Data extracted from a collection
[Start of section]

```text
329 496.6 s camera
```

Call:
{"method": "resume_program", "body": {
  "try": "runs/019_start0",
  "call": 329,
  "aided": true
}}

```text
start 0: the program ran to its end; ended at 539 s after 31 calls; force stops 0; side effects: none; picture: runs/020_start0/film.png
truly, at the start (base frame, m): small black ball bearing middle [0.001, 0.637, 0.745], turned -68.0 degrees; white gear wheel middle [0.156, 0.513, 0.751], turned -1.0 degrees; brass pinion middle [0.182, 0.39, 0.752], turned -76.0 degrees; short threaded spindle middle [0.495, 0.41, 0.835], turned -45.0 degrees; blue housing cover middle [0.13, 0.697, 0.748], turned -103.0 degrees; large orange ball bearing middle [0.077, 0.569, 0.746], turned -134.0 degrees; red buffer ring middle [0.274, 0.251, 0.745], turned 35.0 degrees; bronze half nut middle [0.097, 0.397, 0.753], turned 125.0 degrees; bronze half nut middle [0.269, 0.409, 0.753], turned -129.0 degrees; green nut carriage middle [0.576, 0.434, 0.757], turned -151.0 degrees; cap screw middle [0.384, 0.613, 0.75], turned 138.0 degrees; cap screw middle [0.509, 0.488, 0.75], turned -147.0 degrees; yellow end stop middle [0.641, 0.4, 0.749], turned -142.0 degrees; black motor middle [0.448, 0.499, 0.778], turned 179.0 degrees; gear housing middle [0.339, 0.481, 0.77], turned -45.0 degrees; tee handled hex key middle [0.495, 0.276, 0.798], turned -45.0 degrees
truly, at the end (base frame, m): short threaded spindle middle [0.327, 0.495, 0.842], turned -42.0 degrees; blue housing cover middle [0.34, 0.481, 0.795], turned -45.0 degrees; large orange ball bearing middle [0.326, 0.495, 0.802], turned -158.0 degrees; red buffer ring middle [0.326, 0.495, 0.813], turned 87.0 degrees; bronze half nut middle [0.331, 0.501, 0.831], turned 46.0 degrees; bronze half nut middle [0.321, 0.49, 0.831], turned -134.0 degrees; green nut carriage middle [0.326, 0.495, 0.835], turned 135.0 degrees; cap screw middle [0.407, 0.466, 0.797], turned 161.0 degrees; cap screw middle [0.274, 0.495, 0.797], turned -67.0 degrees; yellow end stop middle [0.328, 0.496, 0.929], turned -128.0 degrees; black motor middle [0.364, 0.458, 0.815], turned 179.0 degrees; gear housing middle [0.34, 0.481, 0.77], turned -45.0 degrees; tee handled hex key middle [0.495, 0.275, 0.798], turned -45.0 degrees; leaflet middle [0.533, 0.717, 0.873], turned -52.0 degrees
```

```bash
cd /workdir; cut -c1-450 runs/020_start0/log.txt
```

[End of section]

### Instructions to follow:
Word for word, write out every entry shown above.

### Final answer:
```text
329 496.6 s camera
```

Call:
{"method": "resume_program", "body": {
  "try": "runs/019_start0",
  "call": 329,
  "aided": true
}}

```text
start 0: the program ran to its end; ended at 539 s after 31 calls; force stops 0; side effects: none; picture: runs/020_start0/film.png
truly, at the start (base frame, m): small black ball bearing middle [0.001, 0.637, 0.745], turned -68.0 degrees; white gear wheel middle [0.156, 0.513, 0.751], turned -1.0 degrees; brass pinion middle [0.182, 0.39, 0.752], turned -76.0 degrees; short threaded spindle middle [0.495, 0.41, 0.835], turned -45.0 degrees; blue housing cover middle [0.13, 0.697, 0.748], turned -103.0 degrees; large orange ball bearing middle [0.077, 0.569, 0.746], turned -134.0 degrees; red buffer ring middle [0.274, 0.251, 0.745], turned 35.0 degrees; bronze half nut middle [0.097, 0.397, 0.753], turned 125.0 degrees; bronze half nut middle [0.269, 0.409, 0.753], turned -129.0 degrees; green nut carriage middle [0.576, 0.434, 0.757], turned -151.0 degrees; cap screw middle [0.384, 0.613, 0.75], turned 138.0 degrees; cap screw middle [0.509, 0.488, 0.75], turned -147.0 degrees; yellow end stop middle [0.641, 0.4, 0.749], turned -142.0 degrees; black motor middle [0.448, 0.499, 0.778], turned 179.0 degrees; gear housing middle [0.339, 0.481, 0.77], turned -45.0 degrees; tee handled hex key middle [0.495, 0.276, 0.798], turned -45.0 degrees
truly, at the end (base frame, m): short threaded spindle middle [0.327, 0.495, 0.842], turned -42.0 degrees; blue housing cover middle [0.34, 0.481, 0.795], turned -45.0 degrees; large orange ball bearing middle [0.326, 0.495, 0.802], turned -158.0 degrees; red buffer ring middle [0.326, 0.495, 0.813], turned 87.0 degrees; bronze half nut middle [0.331, 0.501, 0.831], turned 46.0 degrees; bronze half nut middle [0.321, 0.49, 0.831], turned -134.0 degrees; green nut carriage middle [0.326, 0.495, 0.835], turned 135.0 degrees; cap screw middle [0.407, 0.466, 0.797], turned 161.0 degrees; cap screw middle [0.274, 0.495, 0.797], turned -67.0 degrees; yellow end stop middle [0.328, 0.496, 0.929], turned -128.0 degrees; black motor middle [0.364, 0.458, 0.815], turned 179.0 degrees; gear housing middle [0.34, 0.481, 0.77], turned -45.0 degrees; tee handled hex key middle [0.495, 0.275, 0.798], turned -45.0 degrees; leaflet middle [0.533, 0.717, 0.873], turned -52.0 degrees
```

```bash
cd /workdir; cut -c1-450 runs/020_start0/log.txt
```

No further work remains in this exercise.